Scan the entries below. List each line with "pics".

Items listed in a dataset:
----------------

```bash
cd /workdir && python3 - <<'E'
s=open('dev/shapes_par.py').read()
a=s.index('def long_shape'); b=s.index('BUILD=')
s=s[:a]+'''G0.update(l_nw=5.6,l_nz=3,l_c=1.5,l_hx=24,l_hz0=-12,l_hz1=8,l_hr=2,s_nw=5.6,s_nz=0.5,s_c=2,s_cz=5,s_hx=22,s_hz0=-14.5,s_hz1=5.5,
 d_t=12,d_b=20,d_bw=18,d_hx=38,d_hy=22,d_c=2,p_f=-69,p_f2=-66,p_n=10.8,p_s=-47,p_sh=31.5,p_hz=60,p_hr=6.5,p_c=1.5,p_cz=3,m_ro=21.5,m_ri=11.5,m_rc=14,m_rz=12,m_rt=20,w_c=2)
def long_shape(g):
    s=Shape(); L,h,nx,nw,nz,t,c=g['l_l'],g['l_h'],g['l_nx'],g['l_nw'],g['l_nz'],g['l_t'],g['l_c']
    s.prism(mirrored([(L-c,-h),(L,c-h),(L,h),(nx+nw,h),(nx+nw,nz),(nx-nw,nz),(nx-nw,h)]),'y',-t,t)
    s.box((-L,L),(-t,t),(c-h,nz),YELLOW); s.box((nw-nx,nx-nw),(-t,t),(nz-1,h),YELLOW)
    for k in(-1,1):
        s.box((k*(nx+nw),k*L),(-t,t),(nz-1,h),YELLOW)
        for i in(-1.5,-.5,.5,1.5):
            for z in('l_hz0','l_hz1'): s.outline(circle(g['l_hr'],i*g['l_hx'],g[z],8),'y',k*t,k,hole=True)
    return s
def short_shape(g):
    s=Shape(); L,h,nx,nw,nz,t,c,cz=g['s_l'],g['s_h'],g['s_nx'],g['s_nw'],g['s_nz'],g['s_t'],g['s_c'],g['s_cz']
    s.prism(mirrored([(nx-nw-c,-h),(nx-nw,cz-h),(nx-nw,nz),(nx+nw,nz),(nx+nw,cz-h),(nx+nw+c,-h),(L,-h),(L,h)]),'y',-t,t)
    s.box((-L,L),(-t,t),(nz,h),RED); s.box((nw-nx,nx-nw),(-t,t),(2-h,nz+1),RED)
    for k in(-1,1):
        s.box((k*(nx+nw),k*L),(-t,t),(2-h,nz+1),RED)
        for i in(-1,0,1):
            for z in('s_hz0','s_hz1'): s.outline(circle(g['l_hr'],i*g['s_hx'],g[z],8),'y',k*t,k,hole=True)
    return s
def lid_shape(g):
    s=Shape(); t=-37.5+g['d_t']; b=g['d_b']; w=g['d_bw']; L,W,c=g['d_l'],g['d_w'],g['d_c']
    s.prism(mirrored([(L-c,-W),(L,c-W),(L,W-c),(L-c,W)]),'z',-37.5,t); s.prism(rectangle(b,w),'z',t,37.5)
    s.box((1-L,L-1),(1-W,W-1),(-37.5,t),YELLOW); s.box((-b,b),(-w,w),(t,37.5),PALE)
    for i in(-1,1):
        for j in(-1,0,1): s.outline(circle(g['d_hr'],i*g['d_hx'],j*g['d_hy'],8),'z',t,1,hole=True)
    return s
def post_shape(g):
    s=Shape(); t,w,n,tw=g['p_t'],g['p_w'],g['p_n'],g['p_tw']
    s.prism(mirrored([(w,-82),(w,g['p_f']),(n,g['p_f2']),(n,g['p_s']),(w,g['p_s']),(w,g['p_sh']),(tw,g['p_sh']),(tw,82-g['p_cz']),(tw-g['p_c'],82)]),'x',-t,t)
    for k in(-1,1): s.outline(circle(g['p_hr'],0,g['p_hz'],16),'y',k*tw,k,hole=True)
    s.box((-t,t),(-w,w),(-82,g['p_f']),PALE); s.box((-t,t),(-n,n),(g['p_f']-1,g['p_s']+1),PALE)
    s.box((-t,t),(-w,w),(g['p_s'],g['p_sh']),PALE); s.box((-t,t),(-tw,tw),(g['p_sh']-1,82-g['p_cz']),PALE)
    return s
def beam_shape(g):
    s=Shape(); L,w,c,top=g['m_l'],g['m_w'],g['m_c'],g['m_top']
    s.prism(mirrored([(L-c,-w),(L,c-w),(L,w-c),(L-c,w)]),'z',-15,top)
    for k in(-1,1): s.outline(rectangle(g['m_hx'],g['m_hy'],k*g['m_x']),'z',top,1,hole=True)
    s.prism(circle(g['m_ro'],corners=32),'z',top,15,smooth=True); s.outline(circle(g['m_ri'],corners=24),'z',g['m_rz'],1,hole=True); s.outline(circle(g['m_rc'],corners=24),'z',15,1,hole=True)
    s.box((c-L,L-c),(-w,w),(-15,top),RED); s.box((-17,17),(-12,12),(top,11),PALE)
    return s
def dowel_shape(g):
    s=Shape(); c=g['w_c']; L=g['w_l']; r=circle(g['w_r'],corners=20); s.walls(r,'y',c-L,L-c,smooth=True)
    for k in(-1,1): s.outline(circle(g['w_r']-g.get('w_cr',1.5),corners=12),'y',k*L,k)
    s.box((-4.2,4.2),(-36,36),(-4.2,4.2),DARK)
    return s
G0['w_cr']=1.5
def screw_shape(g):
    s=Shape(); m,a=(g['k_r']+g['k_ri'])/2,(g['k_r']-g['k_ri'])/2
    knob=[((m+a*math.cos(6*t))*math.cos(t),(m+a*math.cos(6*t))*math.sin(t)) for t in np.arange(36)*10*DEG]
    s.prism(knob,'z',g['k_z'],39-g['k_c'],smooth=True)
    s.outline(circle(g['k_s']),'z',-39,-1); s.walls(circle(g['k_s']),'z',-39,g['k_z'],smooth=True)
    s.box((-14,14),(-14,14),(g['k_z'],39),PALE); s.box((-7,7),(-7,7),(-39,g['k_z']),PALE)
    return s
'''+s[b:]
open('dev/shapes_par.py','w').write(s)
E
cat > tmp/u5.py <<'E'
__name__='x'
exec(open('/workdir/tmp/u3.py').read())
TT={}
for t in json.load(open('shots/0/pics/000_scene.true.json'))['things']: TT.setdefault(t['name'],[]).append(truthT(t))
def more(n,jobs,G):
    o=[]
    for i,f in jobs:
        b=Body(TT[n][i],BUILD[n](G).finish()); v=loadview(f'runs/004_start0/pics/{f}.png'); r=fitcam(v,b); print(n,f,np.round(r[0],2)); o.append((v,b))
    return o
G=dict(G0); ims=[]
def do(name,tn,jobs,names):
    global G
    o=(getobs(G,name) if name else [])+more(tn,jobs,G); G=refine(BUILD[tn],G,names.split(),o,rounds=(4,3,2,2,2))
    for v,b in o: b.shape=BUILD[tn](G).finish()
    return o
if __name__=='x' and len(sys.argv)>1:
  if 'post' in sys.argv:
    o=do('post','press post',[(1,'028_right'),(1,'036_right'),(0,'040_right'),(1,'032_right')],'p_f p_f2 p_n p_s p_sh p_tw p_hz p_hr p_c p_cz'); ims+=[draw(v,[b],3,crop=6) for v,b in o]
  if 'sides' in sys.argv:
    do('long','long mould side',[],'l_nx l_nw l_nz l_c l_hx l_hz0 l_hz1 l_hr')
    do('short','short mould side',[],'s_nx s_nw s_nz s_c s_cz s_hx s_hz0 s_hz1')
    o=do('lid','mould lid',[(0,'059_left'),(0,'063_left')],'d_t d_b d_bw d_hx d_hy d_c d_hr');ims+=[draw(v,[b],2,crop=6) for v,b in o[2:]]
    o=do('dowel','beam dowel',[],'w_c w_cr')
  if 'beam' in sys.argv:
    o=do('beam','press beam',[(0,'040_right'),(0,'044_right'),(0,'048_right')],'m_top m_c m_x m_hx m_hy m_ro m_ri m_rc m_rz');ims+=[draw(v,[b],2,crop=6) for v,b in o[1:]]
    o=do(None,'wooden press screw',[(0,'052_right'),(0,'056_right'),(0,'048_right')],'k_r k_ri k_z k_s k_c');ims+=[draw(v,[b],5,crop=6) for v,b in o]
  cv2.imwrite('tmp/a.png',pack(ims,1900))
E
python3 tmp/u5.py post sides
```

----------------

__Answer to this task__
for t in json.load(open('shots/0/pics/000_scene.true.json'))['things']: TT.setdefault(t['name'],[]).append(truthT(t))
        b=Body(TT[n][i],BUILD[n](G).finish()); v=loadview(f'runs/004_start0/pics/{f}.png'); r=fitcam(v,b); print(n,f,np.round(r[0],2)); o.append((v,b))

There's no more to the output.